Zhang Di, Sun Jinbo, She Yichong, Cui Yapeng, Zeng Xiao, Lu Liming, Tang Chunzhi, Xu Nenggui, Chen Badong, Qin Wei
Engineering Research Center of Molecular and Neuro Imaging of the Ministry of Education, School of Life Science and Technology, Xidian University, Xi'an, China.
Intelligent Non-invasive Neuromodulation Technology and Transformation Joint Laboratory, Xidian University, Xi'an, China.

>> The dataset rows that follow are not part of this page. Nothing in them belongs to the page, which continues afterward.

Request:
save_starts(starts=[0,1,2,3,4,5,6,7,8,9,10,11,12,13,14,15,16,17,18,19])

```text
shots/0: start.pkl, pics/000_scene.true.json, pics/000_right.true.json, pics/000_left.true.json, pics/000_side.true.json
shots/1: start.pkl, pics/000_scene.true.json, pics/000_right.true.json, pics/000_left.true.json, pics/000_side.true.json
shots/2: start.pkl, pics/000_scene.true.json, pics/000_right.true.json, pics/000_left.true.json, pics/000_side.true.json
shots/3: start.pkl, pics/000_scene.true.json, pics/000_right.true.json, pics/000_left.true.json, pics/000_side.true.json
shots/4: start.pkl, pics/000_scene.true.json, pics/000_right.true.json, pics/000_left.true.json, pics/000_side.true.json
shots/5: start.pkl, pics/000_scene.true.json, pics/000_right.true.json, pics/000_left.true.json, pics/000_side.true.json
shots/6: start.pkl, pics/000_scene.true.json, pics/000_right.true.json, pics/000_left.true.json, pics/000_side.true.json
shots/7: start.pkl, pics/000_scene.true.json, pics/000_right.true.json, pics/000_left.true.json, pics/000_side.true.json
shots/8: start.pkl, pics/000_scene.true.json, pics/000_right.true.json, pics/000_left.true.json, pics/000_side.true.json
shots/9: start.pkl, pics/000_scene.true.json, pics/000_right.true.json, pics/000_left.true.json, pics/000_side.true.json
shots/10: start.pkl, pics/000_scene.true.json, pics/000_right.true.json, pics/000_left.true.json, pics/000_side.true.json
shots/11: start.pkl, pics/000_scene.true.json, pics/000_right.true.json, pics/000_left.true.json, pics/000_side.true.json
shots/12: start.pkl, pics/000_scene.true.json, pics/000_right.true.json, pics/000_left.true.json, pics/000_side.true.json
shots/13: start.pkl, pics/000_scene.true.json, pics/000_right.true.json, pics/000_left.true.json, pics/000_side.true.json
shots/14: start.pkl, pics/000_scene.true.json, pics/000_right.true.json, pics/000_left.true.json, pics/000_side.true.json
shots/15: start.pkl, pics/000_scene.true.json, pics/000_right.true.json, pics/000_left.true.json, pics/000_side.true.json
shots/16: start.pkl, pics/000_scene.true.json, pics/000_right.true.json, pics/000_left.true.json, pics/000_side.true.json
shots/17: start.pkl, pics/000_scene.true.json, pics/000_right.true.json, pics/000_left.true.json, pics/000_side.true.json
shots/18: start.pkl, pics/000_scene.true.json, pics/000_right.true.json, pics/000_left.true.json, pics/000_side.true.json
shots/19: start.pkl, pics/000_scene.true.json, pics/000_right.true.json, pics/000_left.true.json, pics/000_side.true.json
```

Front Neurosci. 2023 Jun 23;17:1176551. doi: 10.3389/fnins.2023.1176551. eCollection 2023.
Automatic sleep staging is a classification process with severe class imbalance and suffers from instability of scoring stage N1. Decreased accuracy in classifying stage N1 significantly impacts the staging of individuals with sleep disorders. We aim to achieve automatic sleep staging with expert-level performance in both N1 stage and overall scoring.
A neural network model combines an attention-based convolutional neural network and a classifier with two branches is developed. A transitive training strategy is employed to balance universal feature learning and contextual referencing. Parameter optimization and benchmark comparisons are conducted using a large-scale dataset, followed by evaluation on seven datasets in five cohorts.
The proposed model achieves an accuracy of 88.16%, Cohen's kappa of 0.836, and MF1 score of 0.818 on the SHHS1 test set, also with comparable performance to human scorers in scoring stage N1. Incorporating multiple cohort data improves its performance. Notably, the model maintains high performance when applied to unseen datasets and patients with neurological or psychiatric disorders.
The proposed algorithm demonstrates strong performance and generalizablility, and its direct transferability is noteworthy among similar studies on automated sleep staging. It is publicly available, which is conducive to expanding access to sleep-related analysis, especially those associated with neurological or psychiatric disorders.
自动睡眠分期是一个存在严重类别不平衡的分类过程,并且在N1期评分方面存在不稳定性。N1期分类准确性的降低对睡眠障碍个体的分期有显著影响。我们旨在实现N1期和总体评分均具有专家级表现的自动睡眠分期。
开发了一种将基于注意力的卷积神经网络和具有两个分支的分类器相结合的神经网络模型。采用传递训练策略来平衡通用特征学习和上下文参考。使用大规模数据集进行参数优化和基准比较,随后在五个队列的七个数据集上进行评估。
所提出的模型在SHHS1测试集上的准确率达到88.16%,科恩kappa系数为0.836,MF1分数为0.818,在N1期评分方面也具有与人类评分者相当的表现。纳入多个队列数据可提高其性能。值得注意的是,该模型在应用于未见数据集以及患有神经或精神疾病的患者时保持高性能。
所提出的算法表现出强大的性能和通用性,其直接可转移性在自动睡眠分期的类似研究中值得关注。它是公开可用的,这有利于扩大对睡眠相关分析的获取,尤其是与神经或精神疾病相关的分析。